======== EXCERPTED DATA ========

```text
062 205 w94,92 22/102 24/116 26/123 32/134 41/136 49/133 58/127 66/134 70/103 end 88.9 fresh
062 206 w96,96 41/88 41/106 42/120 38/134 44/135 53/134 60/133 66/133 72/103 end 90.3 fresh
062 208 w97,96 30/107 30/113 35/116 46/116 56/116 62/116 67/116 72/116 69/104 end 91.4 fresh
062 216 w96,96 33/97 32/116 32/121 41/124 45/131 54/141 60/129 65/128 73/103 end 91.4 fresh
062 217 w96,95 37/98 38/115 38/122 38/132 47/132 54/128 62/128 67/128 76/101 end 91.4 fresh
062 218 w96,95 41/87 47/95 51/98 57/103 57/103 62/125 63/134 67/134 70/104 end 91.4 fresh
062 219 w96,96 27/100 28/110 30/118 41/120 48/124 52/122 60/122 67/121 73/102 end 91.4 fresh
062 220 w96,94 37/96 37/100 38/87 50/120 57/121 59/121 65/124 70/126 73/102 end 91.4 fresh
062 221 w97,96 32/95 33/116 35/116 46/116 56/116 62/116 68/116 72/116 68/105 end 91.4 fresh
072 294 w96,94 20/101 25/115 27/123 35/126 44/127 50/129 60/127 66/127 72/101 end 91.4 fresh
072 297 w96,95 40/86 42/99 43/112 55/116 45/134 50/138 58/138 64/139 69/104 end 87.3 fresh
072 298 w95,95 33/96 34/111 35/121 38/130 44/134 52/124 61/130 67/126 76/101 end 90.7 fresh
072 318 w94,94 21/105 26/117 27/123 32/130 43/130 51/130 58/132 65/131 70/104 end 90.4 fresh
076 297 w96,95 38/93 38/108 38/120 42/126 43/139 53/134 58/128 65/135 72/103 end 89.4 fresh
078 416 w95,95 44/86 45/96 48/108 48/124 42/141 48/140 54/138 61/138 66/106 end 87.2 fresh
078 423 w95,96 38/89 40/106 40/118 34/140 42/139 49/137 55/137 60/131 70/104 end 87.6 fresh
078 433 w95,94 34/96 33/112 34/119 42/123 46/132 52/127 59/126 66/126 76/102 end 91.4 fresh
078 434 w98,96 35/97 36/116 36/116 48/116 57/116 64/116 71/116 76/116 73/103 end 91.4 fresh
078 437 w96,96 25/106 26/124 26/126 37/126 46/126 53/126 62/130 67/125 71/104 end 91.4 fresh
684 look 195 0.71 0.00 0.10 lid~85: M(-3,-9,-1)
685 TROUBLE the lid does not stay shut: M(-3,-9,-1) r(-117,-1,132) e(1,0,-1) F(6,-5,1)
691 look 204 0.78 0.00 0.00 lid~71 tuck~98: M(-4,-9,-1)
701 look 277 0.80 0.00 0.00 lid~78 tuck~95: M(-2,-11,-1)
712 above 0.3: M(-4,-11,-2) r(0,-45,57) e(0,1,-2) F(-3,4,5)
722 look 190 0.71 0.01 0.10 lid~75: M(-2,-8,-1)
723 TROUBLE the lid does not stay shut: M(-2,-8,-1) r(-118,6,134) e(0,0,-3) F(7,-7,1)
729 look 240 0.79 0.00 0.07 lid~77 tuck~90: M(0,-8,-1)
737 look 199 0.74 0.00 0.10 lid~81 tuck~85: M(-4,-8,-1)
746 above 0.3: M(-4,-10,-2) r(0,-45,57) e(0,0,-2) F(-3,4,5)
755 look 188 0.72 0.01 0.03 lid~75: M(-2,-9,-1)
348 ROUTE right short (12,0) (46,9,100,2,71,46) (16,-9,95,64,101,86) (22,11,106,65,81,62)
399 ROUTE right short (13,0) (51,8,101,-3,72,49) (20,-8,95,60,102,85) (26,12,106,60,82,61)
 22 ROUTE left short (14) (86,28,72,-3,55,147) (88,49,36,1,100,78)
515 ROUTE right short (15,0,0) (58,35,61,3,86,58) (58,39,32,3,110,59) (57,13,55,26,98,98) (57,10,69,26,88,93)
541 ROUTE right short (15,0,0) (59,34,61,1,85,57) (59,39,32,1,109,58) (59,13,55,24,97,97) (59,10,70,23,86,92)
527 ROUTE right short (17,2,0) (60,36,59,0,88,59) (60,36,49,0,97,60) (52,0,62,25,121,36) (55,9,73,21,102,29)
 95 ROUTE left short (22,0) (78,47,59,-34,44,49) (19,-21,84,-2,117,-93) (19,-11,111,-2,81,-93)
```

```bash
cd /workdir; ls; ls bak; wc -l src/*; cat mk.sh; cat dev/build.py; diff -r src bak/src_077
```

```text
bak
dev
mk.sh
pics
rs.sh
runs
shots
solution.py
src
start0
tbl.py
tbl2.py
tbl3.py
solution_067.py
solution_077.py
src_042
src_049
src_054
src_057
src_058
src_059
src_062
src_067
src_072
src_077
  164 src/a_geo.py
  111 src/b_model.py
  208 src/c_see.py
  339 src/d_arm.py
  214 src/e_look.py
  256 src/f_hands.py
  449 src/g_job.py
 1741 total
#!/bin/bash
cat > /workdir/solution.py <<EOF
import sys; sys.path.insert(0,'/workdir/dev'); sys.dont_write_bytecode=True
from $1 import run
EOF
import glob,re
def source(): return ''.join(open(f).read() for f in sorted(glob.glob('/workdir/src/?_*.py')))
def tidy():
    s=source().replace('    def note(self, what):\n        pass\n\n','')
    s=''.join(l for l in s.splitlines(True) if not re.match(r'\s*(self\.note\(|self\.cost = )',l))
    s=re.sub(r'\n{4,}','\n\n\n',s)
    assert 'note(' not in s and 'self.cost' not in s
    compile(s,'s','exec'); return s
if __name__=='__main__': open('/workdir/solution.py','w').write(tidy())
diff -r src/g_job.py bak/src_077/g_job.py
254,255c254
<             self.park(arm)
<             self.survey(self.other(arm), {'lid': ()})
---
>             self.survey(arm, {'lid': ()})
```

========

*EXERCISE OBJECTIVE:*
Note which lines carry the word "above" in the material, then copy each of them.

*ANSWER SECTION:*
712 above 0.3: M(-4,-11,-2) r(0,-45,57) e(0,1,-2) F(-3,4,5)
746 above 0.3: M(-4,-10,-2) r(0,-45,57) e(0,0,-2) F(-3,4,5)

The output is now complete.